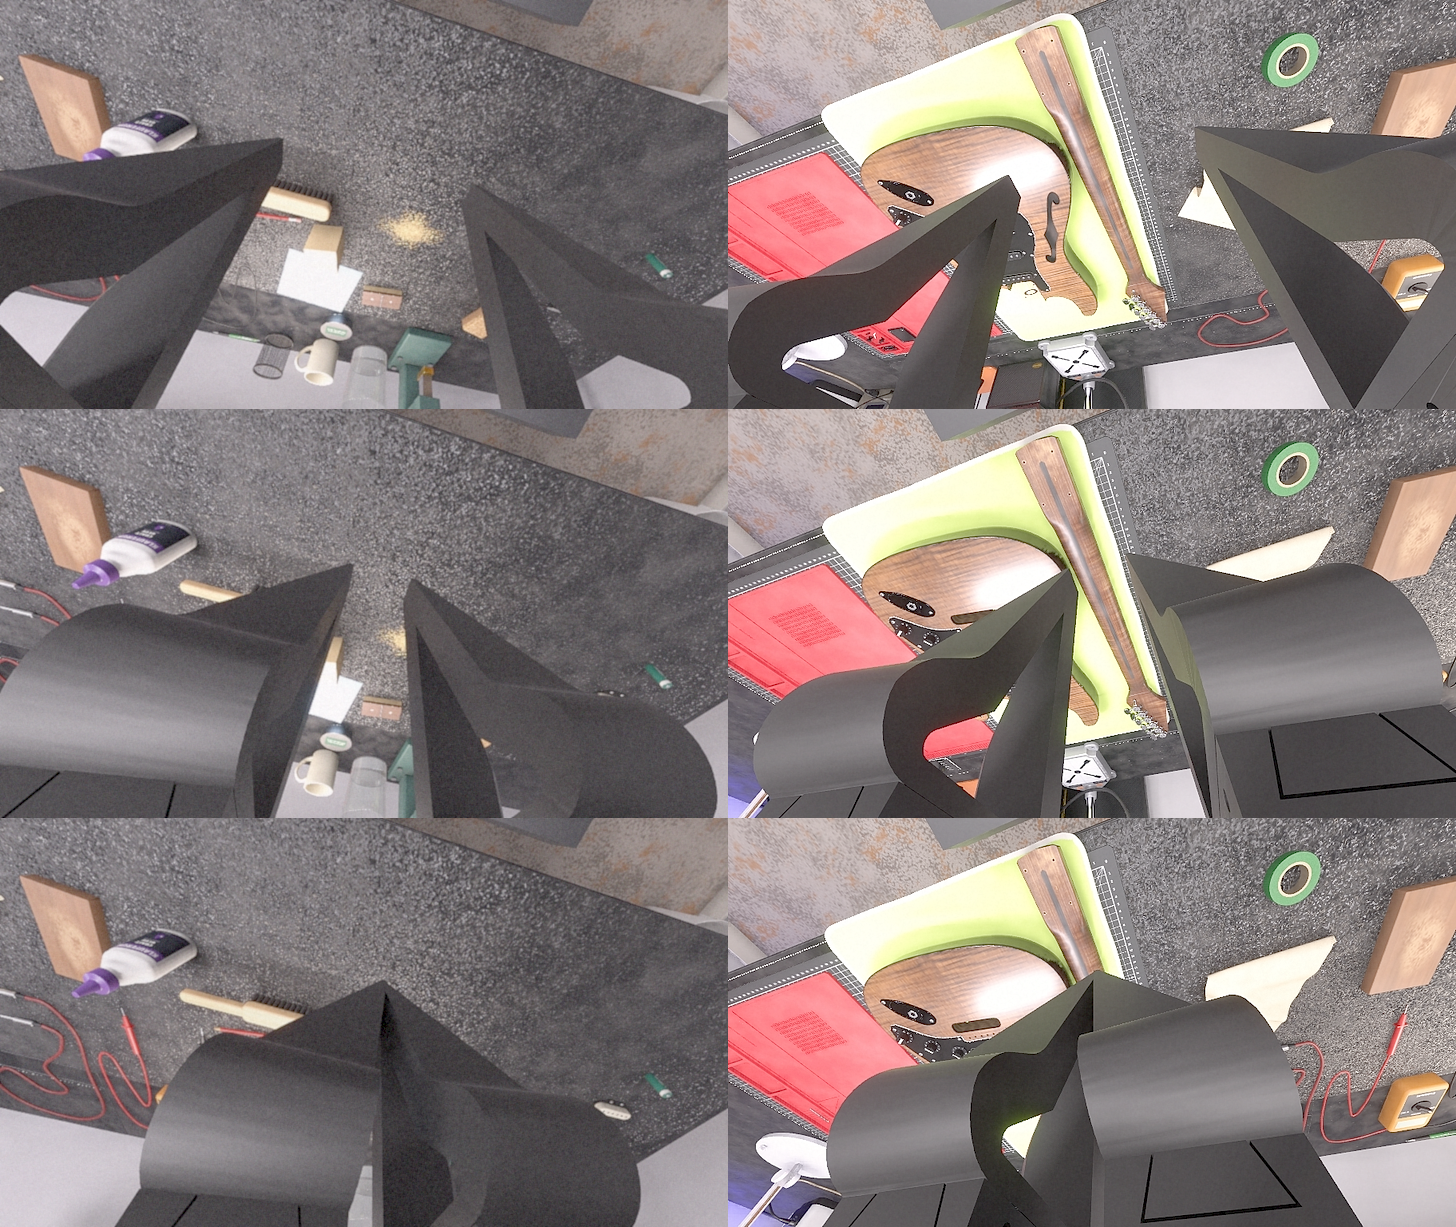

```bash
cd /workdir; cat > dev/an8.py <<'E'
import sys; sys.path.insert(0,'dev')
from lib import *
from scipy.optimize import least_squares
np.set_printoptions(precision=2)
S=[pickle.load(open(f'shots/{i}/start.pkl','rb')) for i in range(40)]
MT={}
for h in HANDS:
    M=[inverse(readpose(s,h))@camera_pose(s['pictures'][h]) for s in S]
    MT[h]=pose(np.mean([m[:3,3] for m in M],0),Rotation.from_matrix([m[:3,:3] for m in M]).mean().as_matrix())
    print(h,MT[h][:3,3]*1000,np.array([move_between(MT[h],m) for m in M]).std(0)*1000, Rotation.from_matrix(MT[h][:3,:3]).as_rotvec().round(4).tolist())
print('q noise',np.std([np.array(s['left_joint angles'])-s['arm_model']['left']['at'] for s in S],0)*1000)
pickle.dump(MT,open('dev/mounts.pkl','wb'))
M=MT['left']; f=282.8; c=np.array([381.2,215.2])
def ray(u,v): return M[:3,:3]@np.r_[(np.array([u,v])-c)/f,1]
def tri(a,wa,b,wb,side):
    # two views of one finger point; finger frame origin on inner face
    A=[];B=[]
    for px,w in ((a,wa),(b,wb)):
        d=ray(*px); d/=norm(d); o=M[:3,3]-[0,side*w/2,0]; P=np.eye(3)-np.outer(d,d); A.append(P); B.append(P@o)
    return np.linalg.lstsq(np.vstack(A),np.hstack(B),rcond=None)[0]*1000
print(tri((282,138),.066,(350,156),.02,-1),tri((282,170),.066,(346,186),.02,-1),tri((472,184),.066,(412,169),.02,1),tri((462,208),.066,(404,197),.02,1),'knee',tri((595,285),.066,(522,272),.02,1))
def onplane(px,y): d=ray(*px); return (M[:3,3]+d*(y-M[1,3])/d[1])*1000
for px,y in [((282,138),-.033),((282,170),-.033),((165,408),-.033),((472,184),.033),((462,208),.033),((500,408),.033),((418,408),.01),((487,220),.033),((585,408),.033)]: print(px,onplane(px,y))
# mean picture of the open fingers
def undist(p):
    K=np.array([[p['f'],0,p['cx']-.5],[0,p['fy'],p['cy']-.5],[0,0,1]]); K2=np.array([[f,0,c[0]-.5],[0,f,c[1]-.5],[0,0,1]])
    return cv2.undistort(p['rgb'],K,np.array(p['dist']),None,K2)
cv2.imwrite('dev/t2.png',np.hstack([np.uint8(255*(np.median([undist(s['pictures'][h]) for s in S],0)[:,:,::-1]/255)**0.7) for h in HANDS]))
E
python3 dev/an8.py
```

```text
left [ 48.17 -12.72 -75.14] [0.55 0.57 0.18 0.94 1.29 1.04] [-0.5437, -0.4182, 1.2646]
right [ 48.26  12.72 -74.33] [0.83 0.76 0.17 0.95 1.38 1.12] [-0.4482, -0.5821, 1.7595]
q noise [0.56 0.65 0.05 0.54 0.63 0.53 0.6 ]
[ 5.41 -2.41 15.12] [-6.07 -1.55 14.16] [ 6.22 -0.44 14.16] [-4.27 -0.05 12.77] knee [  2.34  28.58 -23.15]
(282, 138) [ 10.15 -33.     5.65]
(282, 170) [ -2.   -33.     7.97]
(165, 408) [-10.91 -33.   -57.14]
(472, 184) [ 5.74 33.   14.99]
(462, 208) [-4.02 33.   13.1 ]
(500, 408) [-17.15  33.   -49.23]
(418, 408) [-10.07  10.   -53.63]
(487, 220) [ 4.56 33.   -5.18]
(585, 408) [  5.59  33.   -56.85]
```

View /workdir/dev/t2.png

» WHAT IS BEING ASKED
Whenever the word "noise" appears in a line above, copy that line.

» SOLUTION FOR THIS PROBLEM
print('q noise',np.std([np.array(s['left_joint angles'])-s['arm_model']['left']['at'] for s in S],0)*1000)
q noise [0.56 0.65 0.05 0.54 0.63 0.53 0.6 ]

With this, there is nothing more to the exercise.